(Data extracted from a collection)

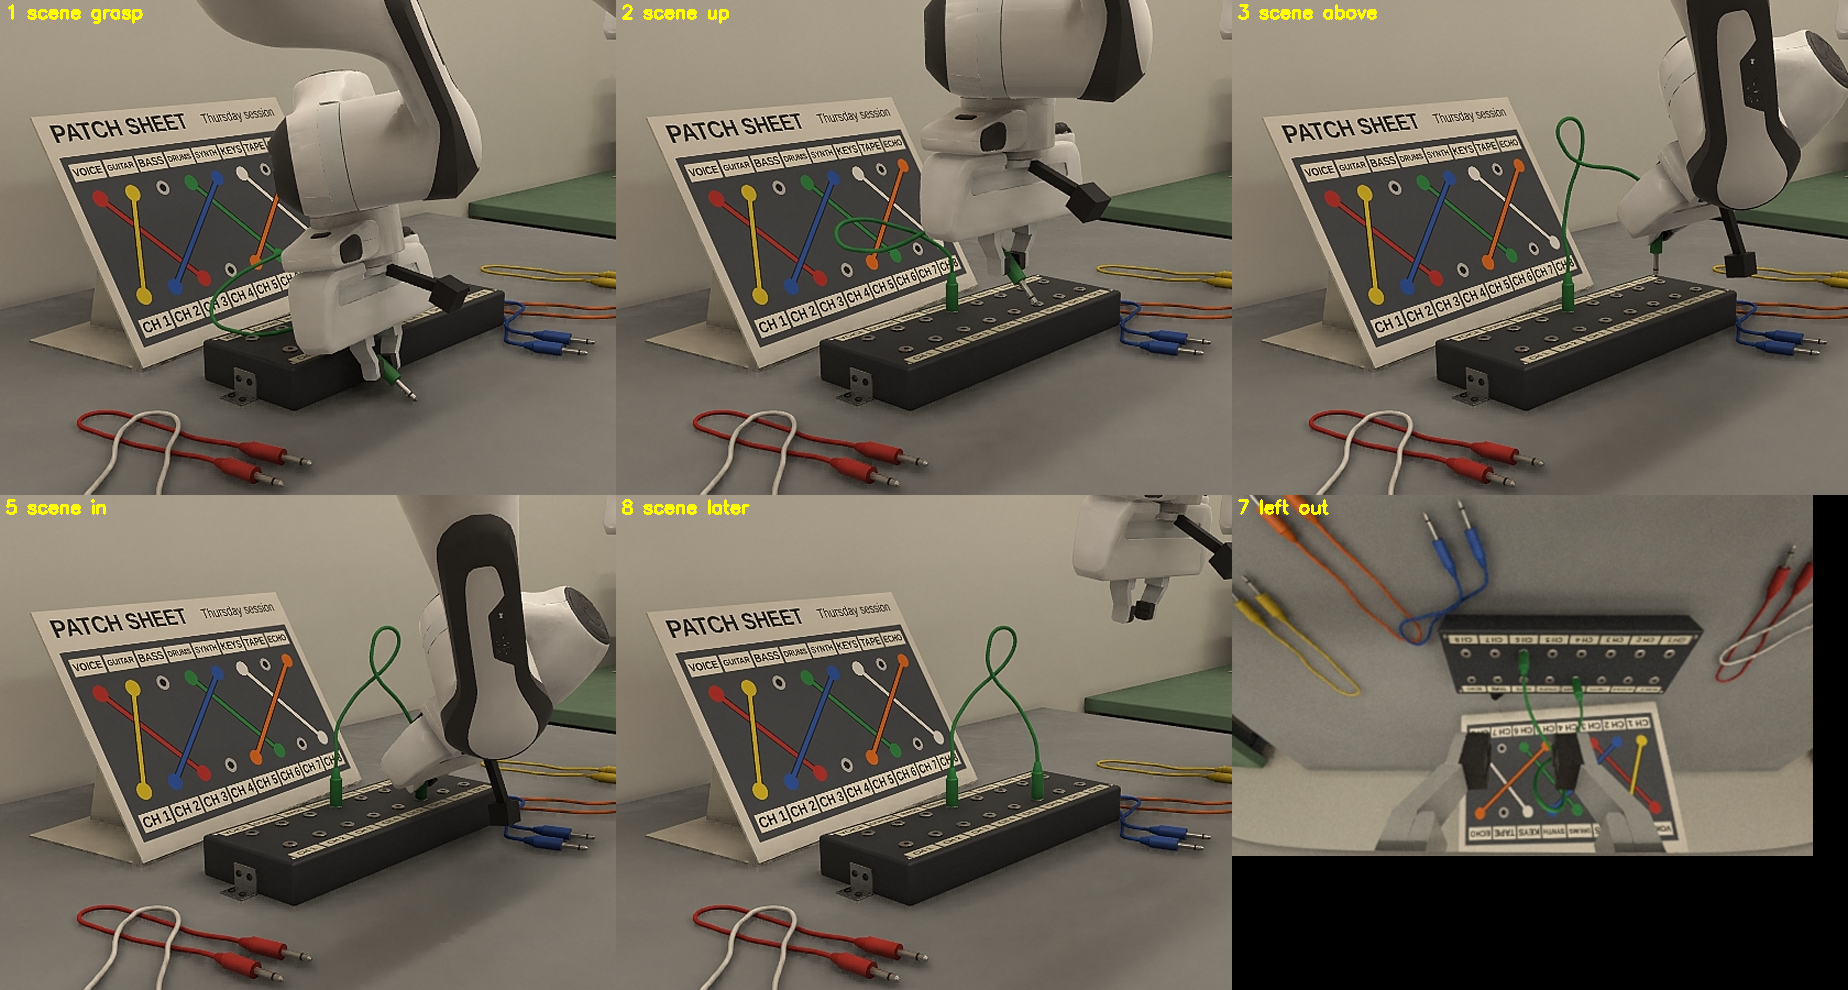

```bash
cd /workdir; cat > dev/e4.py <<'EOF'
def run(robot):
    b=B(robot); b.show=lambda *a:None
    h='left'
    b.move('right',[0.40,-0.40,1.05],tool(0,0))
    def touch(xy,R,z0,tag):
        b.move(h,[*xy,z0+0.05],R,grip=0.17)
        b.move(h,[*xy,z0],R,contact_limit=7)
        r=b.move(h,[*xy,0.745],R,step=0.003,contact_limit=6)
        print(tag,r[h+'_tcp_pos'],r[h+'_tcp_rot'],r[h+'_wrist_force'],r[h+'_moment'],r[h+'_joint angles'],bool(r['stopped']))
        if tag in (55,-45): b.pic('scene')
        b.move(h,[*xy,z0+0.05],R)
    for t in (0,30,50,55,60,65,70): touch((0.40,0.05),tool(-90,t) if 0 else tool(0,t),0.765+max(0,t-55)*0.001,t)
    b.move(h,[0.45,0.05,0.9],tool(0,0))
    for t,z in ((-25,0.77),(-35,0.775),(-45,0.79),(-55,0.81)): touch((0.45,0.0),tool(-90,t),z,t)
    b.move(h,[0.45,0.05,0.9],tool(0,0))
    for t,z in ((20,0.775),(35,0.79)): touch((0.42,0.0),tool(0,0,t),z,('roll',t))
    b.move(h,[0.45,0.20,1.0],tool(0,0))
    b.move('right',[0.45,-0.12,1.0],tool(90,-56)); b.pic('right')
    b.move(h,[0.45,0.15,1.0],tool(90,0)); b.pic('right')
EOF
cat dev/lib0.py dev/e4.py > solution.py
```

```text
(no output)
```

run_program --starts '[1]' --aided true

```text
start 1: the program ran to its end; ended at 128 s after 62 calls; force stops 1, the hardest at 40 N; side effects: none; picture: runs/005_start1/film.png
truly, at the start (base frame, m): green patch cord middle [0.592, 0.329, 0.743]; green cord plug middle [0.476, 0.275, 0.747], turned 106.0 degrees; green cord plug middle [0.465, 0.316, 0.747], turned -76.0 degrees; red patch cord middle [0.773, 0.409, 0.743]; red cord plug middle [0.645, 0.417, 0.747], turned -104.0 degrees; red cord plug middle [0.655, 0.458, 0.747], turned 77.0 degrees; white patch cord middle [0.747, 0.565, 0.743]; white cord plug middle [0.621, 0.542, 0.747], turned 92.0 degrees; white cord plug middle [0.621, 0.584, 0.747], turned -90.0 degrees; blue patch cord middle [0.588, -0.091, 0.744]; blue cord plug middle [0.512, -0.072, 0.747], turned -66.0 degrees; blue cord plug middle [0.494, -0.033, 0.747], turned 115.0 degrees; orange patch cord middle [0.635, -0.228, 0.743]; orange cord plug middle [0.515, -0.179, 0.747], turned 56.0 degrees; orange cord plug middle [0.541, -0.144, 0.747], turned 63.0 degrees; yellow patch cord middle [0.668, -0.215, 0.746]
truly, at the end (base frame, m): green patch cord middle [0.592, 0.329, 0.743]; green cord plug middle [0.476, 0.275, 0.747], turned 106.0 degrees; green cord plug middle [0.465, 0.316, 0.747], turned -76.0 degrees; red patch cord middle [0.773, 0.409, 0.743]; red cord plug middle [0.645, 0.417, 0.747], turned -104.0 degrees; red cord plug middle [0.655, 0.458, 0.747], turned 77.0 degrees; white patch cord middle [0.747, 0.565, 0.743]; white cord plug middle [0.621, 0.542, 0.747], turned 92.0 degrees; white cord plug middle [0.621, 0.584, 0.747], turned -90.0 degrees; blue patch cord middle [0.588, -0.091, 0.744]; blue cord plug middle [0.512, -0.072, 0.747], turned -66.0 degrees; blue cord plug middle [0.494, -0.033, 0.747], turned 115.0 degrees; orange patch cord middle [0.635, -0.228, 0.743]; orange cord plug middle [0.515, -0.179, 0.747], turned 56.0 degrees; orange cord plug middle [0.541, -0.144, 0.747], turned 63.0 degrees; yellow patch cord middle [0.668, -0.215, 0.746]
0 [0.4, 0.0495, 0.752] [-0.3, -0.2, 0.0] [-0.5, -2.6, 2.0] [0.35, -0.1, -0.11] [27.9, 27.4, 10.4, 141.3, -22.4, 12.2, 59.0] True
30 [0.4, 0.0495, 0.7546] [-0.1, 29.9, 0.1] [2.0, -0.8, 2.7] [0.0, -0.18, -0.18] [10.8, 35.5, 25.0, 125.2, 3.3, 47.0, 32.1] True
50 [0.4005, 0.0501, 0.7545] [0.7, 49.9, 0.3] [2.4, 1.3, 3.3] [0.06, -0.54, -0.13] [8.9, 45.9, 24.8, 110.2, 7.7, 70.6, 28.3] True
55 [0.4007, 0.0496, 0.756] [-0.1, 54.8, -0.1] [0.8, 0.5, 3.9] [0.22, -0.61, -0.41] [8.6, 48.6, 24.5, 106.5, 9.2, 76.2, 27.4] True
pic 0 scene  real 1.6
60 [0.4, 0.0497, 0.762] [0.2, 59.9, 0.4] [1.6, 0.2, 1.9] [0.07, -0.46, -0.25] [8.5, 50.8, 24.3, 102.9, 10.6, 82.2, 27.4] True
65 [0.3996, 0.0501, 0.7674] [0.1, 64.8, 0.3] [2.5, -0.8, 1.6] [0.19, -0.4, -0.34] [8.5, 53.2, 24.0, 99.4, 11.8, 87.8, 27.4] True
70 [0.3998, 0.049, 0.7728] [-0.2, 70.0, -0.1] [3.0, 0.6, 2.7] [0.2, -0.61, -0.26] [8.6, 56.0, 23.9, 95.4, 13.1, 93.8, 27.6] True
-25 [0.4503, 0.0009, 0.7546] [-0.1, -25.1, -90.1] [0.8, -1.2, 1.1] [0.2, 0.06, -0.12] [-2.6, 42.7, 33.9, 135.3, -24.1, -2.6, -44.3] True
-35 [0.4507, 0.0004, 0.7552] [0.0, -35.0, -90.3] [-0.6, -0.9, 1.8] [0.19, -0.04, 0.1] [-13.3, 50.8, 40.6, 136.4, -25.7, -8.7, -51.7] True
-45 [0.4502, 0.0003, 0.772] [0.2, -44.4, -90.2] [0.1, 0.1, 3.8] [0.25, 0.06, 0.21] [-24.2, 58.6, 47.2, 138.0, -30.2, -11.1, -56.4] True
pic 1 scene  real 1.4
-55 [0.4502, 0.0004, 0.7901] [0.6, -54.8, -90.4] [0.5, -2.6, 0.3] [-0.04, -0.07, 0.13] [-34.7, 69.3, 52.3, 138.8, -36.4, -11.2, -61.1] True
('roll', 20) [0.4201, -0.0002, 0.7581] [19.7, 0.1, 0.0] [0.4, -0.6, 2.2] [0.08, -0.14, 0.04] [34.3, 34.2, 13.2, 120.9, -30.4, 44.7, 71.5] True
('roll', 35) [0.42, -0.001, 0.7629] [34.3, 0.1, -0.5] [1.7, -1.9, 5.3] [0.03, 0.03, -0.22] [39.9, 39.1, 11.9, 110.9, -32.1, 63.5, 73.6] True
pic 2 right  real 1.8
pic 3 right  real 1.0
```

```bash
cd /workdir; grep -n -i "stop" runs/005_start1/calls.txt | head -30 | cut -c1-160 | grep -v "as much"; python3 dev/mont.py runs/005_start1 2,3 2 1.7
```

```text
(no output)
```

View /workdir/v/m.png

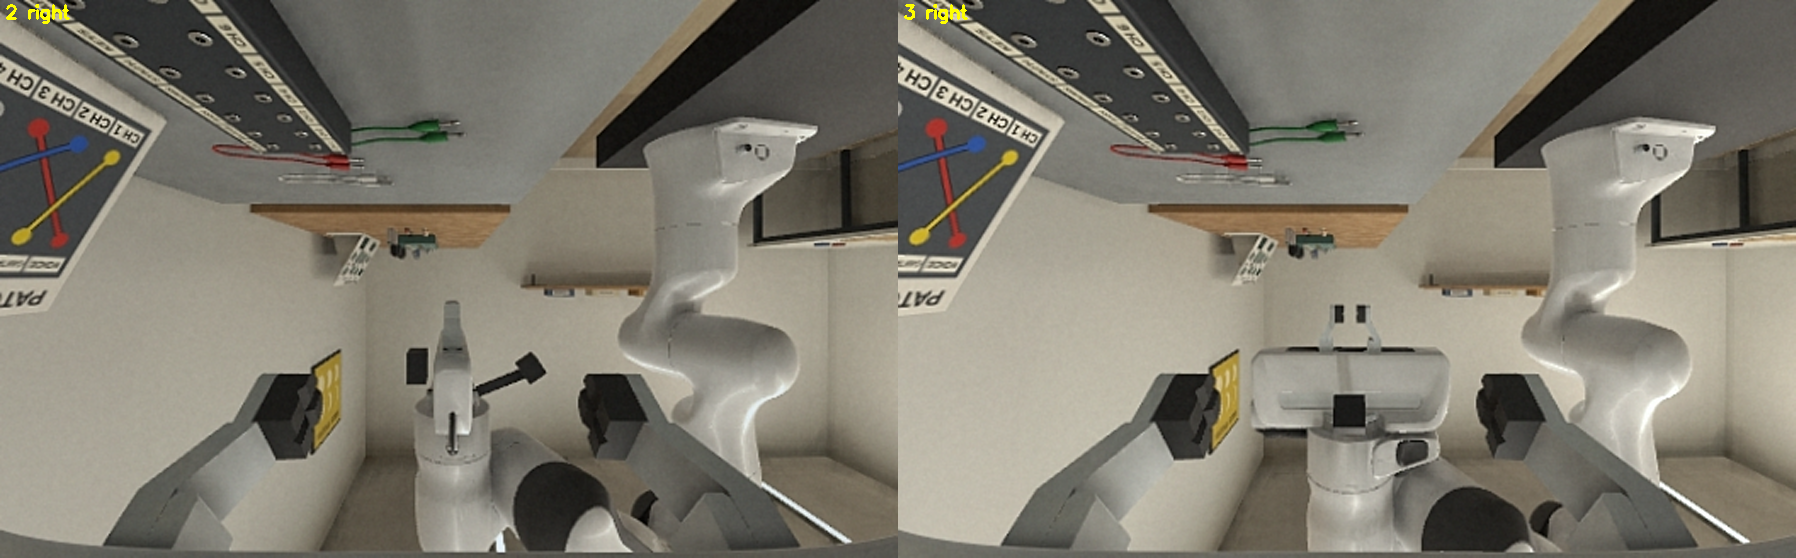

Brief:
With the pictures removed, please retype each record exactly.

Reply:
```bash
cd /workdir; cat > dev/e4.py <<'EOF'
def run(robot):
    b=B(robot); b.show=lambda *a:None
    h='left'
    b.move('right',[0.40,-0.40,1.05],tool(0,0))
    def touch(xy,R,z0,tag):
        b.move(h,[*xy,z0+0.05],R,grip=0.17)
        b.move(h,[*xy,z0],R,contact_limit=7)
        r=b.move(h,[*xy,0.745],R,step=0.003,contact_limit=6)
        print(tag,r[h+'_tcp_pos'],r[h+'_tcp_rot'],r[h+'_wrist_force'],r[h+'_moment'],r[h+'_joint angles'],bool(r['stopped']))
        if tag in (55,-45): b.pic('scene')
        b.move(h,[*xy,z0+0.05],R)
    for t in (0,30,50,55,60,65,70): touch((0.40,0.05),tool(-90,t) if 0 else tool(0,t),0.765+max(0,t-55)*0.001,t)
    b.move(h,[0.45,0.05,0.9],tool(0,0))
    for t,z in ((-25,0.77),(-35,0.775),(-45,0.79),(-55,0.81)): touch((0.45,0.0),tool(-90,t),z,t)
    b.move(h,[0.45,0.05,0.9],tool(0,0))
    for t,z in ((20,0.775),(35,0.79)): touch((0.42,0.0),tool(0,0,t),z,('roll',t))
    b.move(h,[0.45,0.20,1.0],tool(0,0))
    b.move('right',[0.45,-0.12,1.0],tool(90,-56)); b.pic('right')
    b.move(h,[0.45,0.15,1.0],tool(90,0)); b.pic('right')
EOF
cat dev/lib0.py dev/e4.py > solution.py
```

```text
(no output)
```

run_program --starts '[1]' --aided true

```text
start 1: the program ran to its end; ended at 128 s after 62 calls; force stops 1, the hardest at 40 N; side effects: none; picture: runs/005_start1/film.png
truly, at the start (base frame, m): green patch cord middle [0.592, 0.329, 0.743]; green cord plug middle [0.476, 0.275, 0.747], turned 106.0 degrees; green cord plug middle [0.465, 0.316, 0.747], turned -76.0 degrees; red patch cord middle [0.773, 0.409, 0.743]; red cord plug middle [0.645, 0.417, 0.747], turned -104.0 degrees; red cord plug middle [0.655, 0.458, 0.747], turned 77.0 degrees; white patch cord middle [0.747, 0.565, 0.743]; white cord plug middle [0.621, 0.542, 0.747], turned 92.0 degrees; white cord plug middle [0.621, 0.584, 0.747], turned -90.0 degrees; blue patch cord middle [0.588, -0.091, 0.744]; blue cord plug middle [0.512, -0.072, 0.747], turned -66.0 degrees; blue cord plug middle [0.494, -0.033, 0.747], turned 115.0 degrees; orange patch cord middle [0.635, -0.228, 0.743]; orange cord plug middle [0.515, -0.179, 0.747], turned 56.0 degrees; orange cord plug middle [0.541, -0.144, 0.747], turned 63.0 degrees; yellow patch cord middle [0.668, -0.215, 0.746]
truly, at the end (base frame, m): green patch cord middle [0.592, 0.329, 0.743]; green cord plug middle [0.476, 0.275, 0.747], turned 106.0 degrees; green cord plug middle [0.465, 0.316, 0.747], turned -76.0 degrees; red patch cord middle [0.773, 0.409, 0.743]; red cord plug middle [0.645, 0.417, 0.747], turned -104.0 degrees; red cord plug middle [0.655, 0.458, 0.747], turned 77.0 degrees; white patch cord middle [0.747, 0.565, 0.743]; white cord plug middle [0.621, 0.542, 0.747], turned 92.0 degrees; white cord plug middle [0.621, 0.584, 0.747], turned -90.0 degrees; blue patch cord middle [0.588, -0.091, 0.744]; blue cord plug middle [0.512, -0.072, 0.747], turned -66.0 degrees; blue cord plug middle [0.494, -0.033, 0.747], turned 115.0 degrees; orange patch cord middle [0.635, -0.228, 0.743]; orange cord plug middle [0.515, -0.179, 0.747], turned 56.0 degrees; orange cord plug middle [0.541, -0.144, 0.747], turned 63.0 degrees; yellow patch cord middle [0.668, -0.215, 0.746]
0 [0.4, 0.0495, 0.752] [-0.3, -0.2, 0.0] [-0.5, -2.6, 2.0] [0.35, -0.1, -0.11] [27.9, 27.4, 10.4, 141.3, -22.4, 12.2, 59.0] True
30 [0.4, 0.0495, 0.7546] [-0.1, 29.9, 0.1] [2.0, -0.8, 2.7] [0.0, -0.18, -0.18] [10.8, 35.5, 25.0, 125.2, 3.3, 47.0, 32.1] True
50 [0.4005, 0.0501, 0.7545] [0.7, 49.9, 0.3] [2.4, 1.3, 3.3] [0.06, -0.54, -0.13] [8.9, 45.9, 24.8, 110.2, 7.7, 70.6, 28.3] True
55 [0.4007, 0.0496, 0.756] [-0.1, 54.8, -0.1] [0.8, 0.5, 3.9] [0.22, -0.61, -0.41] [8.6, 48.6, 24.5, 106.5, 9.2, 76.2, 27.4] True
pic 0 scene  real 1.6
60 [0.4, 0.0497, 0.762] [0.2, 59.9, 0.4] [1.6, 0.2, 1.9] [0.07, -0.46, -0.25] [8.5, 50.8, 24.3, 102.9, 10.6, 82.2, 27.4] True
65 [0.3996, 0.0501, 0.7674] [0.1, 64.8, 0.3] [2.5, -0.8, 1.6] [0.19, -0.4, -0.34] [8.5, 53.2, 24.0, 99.4, 11.8, 87.8, 27.4] True
70 [0.3998, 0.049, 0.7728] [-0.2, 70.0, -0.1] [3.0, 0.6, 2.7] [0.2, -0.61, -0.26] [8.6, 56.0, 23.9, 95.4, 13.1, 93.8, 27.6] True
-25 [0.4503, 0.0009, 0.7546] [-0.1, -25.1, -90.1] [0.8, -1.2, 1.1] [0.2, 0.06, -0.12] [-2.6, 42.7, 33.9, 135.3, -24.1, -2.6, -44.3] True
-35 [0.4507, 0.0004, 0.7552] [0.0, -35.0, -90.3] [-0.6, -0.9, 1.8] [0.19, -0.04, 0.1] [-13.3, 50.8, 40.6, 136.4, -25.7, -8.7, -51.7] True
-45 [0.4502, 0.0003, 0.772] [0.2, -44.4, -90.2] [0.1, 0.1, 3.8] [0.25, 0.06, 0.21] [-24.2, 58.6, 47.2, 138.0, -30.2, -11.1, -56.4] True
pic 1 scene  real 1.4
-55 [0.4502, 0.0004, 0.7901] [0.6, -54.8, -90.4] [0.5, -2.6, 0.3] [-0.04, -0.07, 0.13] [-34.7, 69.3, 52.3, 138.8, -36.4, -11.2, -61.1] True
('roll', 20) [0.4201, -0.0002, 0.7581] [19.7, 0.1, 0.0] [0.4, -0.6, 2.2] [0.08, -0.14, 0.04] [34.3, 34.2, 13.2, 120.9, -30.4, 44.7, 71.5] True
('roll', 35) [0.42, -0.001, 0.7629] [34.3, 0.1, -0.5] [1.7, -1.9, 5.3] [0.03, 0.03, -0.22] [39.9, 39.1, 11.9, 110.9, -32.1, 63.5, 73.6] True
pic 2 right  real 1.8
pic 3 right  real 1.0
```

```bash
cd /workdir; grep -n -i "stop" runs/005_start1/calls.txt | head -30 | cut -c1-160 | grep -v "as much"; python3 dev/mont.py runs/005_start1 2,3 2 1.7
```

```text
(no output)
```

View /workdir/v/m.png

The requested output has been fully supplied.